As a preventive measure for phlox diseases, experienced florists recommend using careful and timely care. The intensity of irrigation, the frequency of weeding, and the density of planting will all matter. The processing of plantings, which is carried out in the spring, is also mandatory. To prevent the reproduction of insect pests, a thorough autumn garden cleaning is required. Garbage is collected, burned, dead trees are uprooted - rotten stumps become a favorable breeding ground for various parasites.

It is not recommended to make surface watering, sprinkling of phlox. They are advised to apply water under the root, especially plentiful during the period of bud formation and flowering of the plant. Before planting, transplanting and rejuvenating, a thorough check of the material for the presence of root rot and parasites is mandatory. For effective prevention of phlox diseases, it is recommended to create a special treatment plan in the spring and carefully adhere to the selected schedule in the process of caring for plants. This also applies to treatment with insecticidal or antifungal chemicals, the use of which requires adherence to certain intervals between procedures.

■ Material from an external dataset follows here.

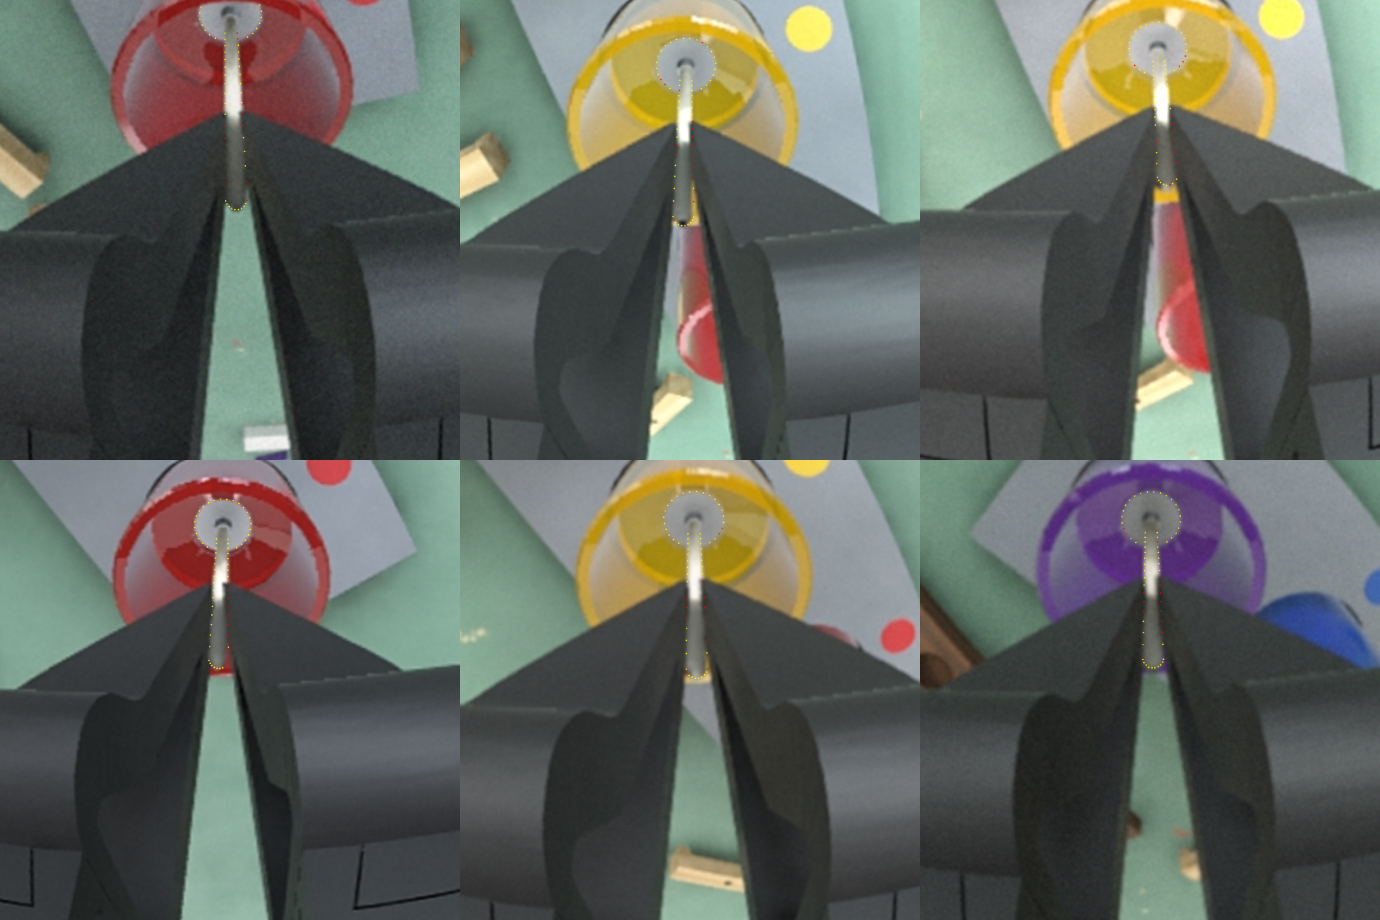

Among the means used for prophylactic purposes are the following:

  • contact;
  • systemic;
  • combined.

For example, when planting phlox seeds, it is recommended to use a contact action fungicide - copper oxychloride, which does not penetrate into parts of the plant, but protects it superficially. Before sprouts appear, it will fight dangerous fungi and mold. The duration of such protection is 2 weeks, you need to repeat the treatment 3 times in a row. Means based on strobilirubins protect longer, up to 42 days, but when spraying, beneficial mushrooms are also destroyed. For prevention purposes, such compositions are used no more than 2 times during the season, spraying them only on the leaves.

Systemic fungicides are distinguished by the fact that they protect plants by penetrating into their tissues and suppressing pathogenic microflora. Unfortunately, phlox infections quickly adapt to the composition of such drugs, develop immunity to them. The frequency of application of systemic drugs during the season is no more than 2 times. Preventive treatment provides protection for 30 days.

Many systemic products are recommended for preventive spraying at the stage when the sprouts are just emerging. This is how penconazole-based formulations work, coping with powdery mildew and other types of mycoses. The recommended concentration of the substance is 10 ml per 10 liters of water, the protective effect lasts up to 5 weeks.

Relevant among modern lovers of phlox and a preventive measure, which consists in the cultivation of useful mushrooms. Biological protection methods involve the use of natural enemies of dangerous bacteria or mold. The preventive use of such funds is carried out 3-4 times during the season. You can use "Fitosporin", "Baktofit", "Trichocin" - they all provide protection against powdery mildew for 3-4 weeks.

An approximate calendar for preventive treatment of phlox will be as follows:

  • disinfection of seeds - the compositions "Glyokladin", "Gamair" are used;
  • preliminary pre-planting soil cultivation - here "Trichocin", as well as preparations similar to it, has proved to be the best;
  • vegetative treatment in 3-4 stages with an interval of 25-30 days - treatments with "Trichocin" and a complex of "Gamair" and "Alirin" are used.

It is important to understand that in the case of phlox, compliance with agrotechnical recommendations is of great importance in maintaining their health. If they are kept, then the own immunity of annuals and perennials will be strong enough to withstand a variety of sources of danger.